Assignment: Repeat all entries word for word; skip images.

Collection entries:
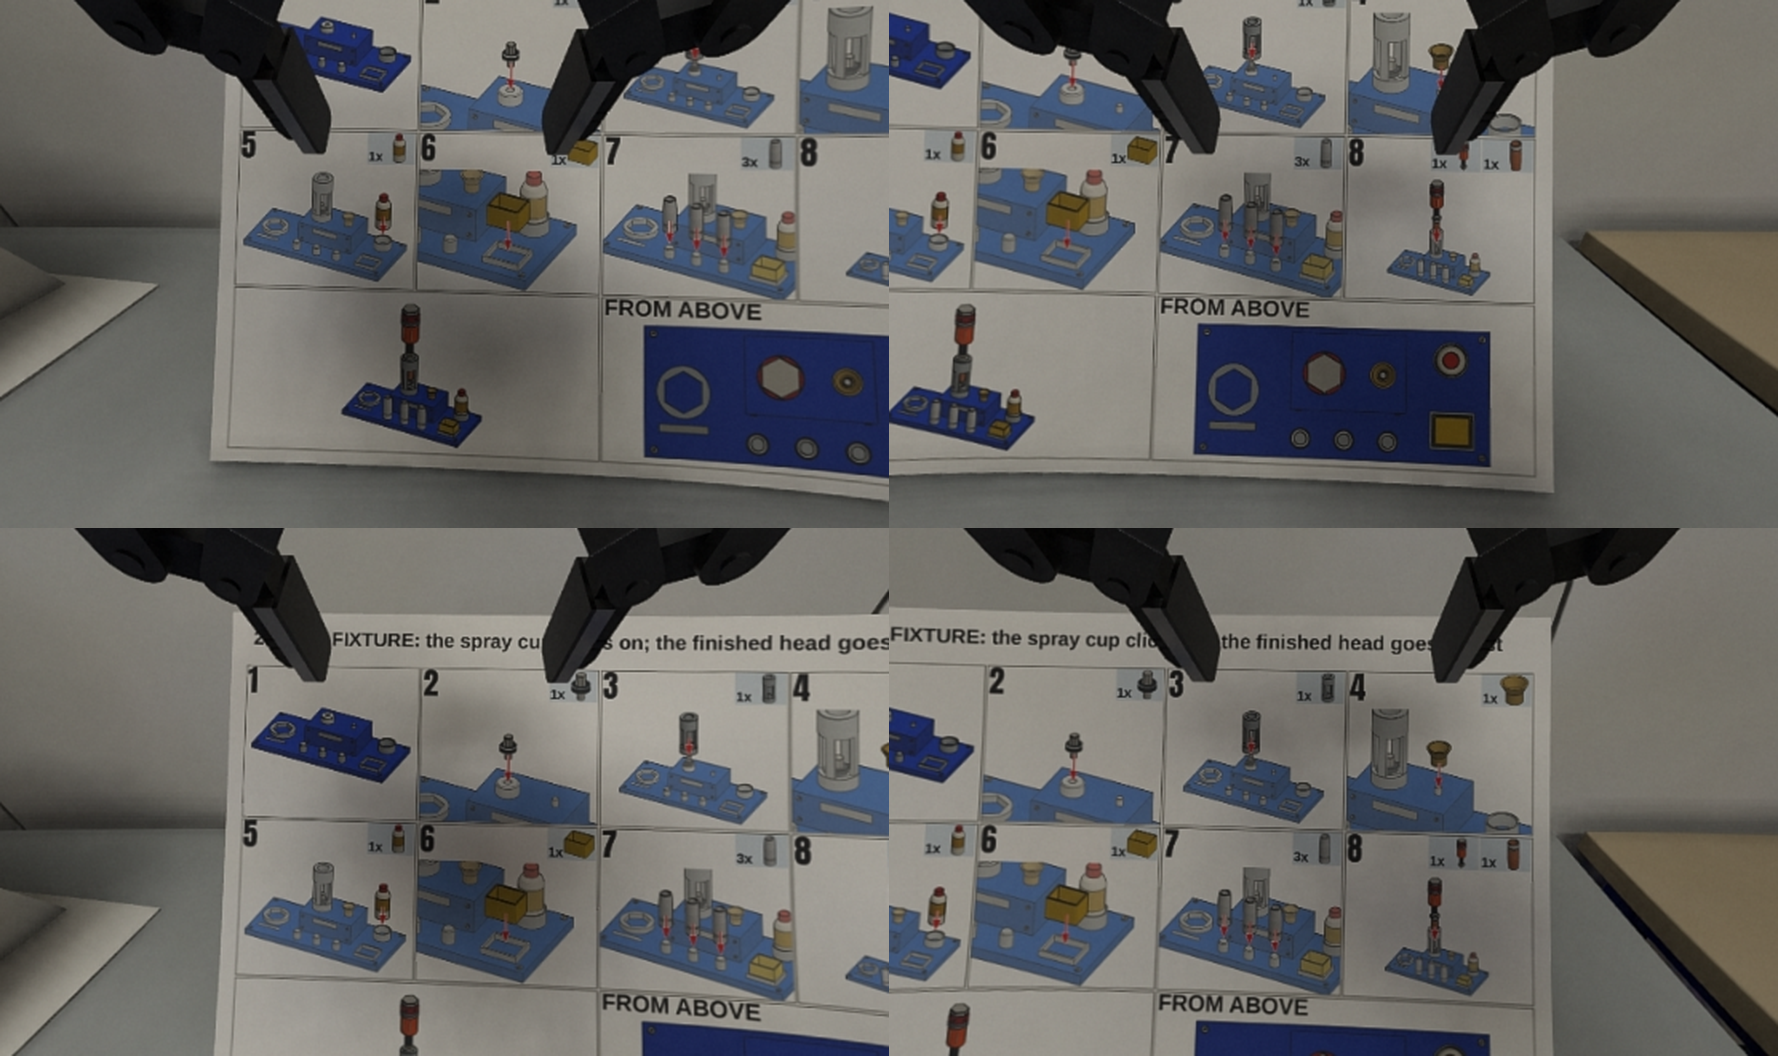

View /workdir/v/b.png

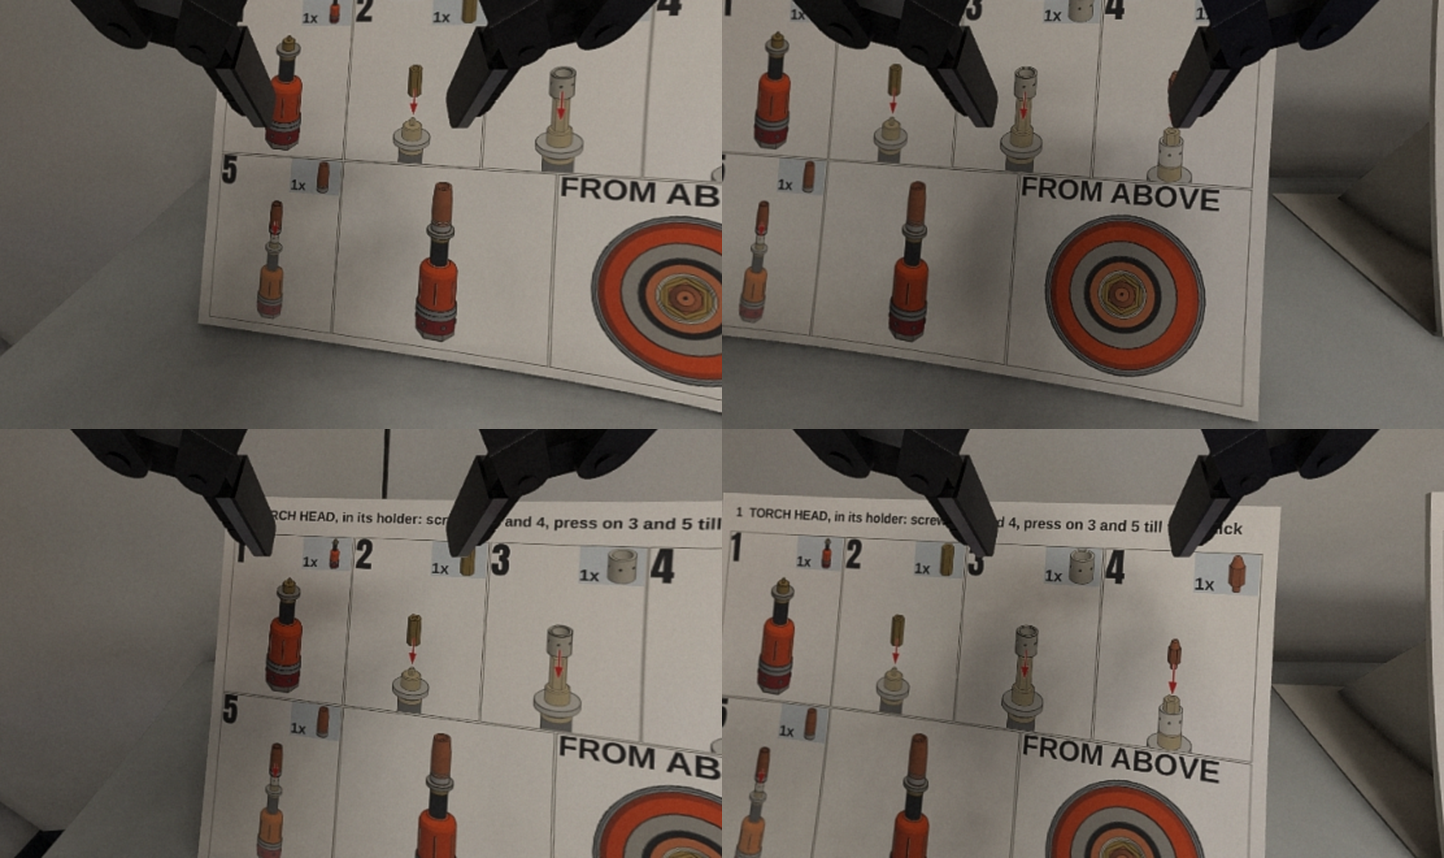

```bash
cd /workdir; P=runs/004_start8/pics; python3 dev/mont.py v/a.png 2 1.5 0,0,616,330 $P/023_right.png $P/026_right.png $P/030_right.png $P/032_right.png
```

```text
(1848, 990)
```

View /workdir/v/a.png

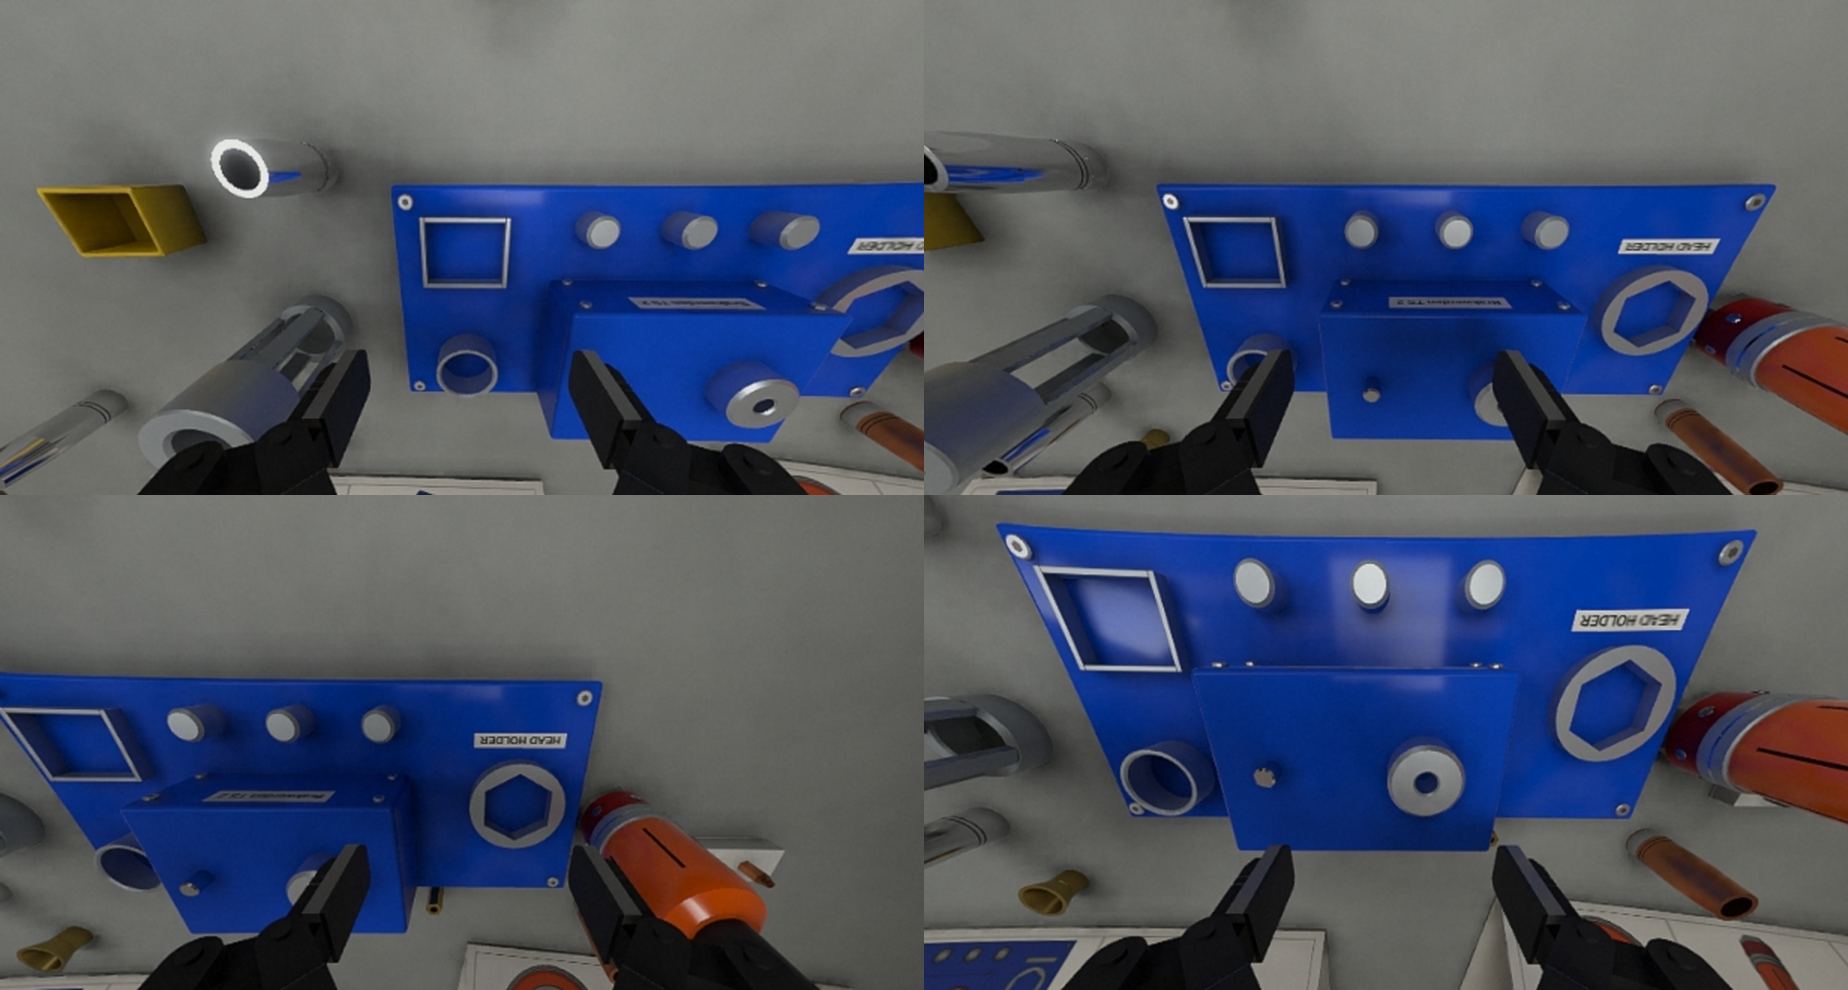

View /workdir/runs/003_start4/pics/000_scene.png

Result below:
View /workdir/v/b.png


```bash
cd /workdir; P=runs/004_start8/pics; python3 dev/mont.py v/a.png 2 1.5 0,0,616,330 $P/023_right.png $P/026_right.png $P/030_right.png $P/032_right.png
```

```text
(1848, 990)
```

View /workdir/v/a.png


View /workdir/runs/003_start4/pics/000_scene.png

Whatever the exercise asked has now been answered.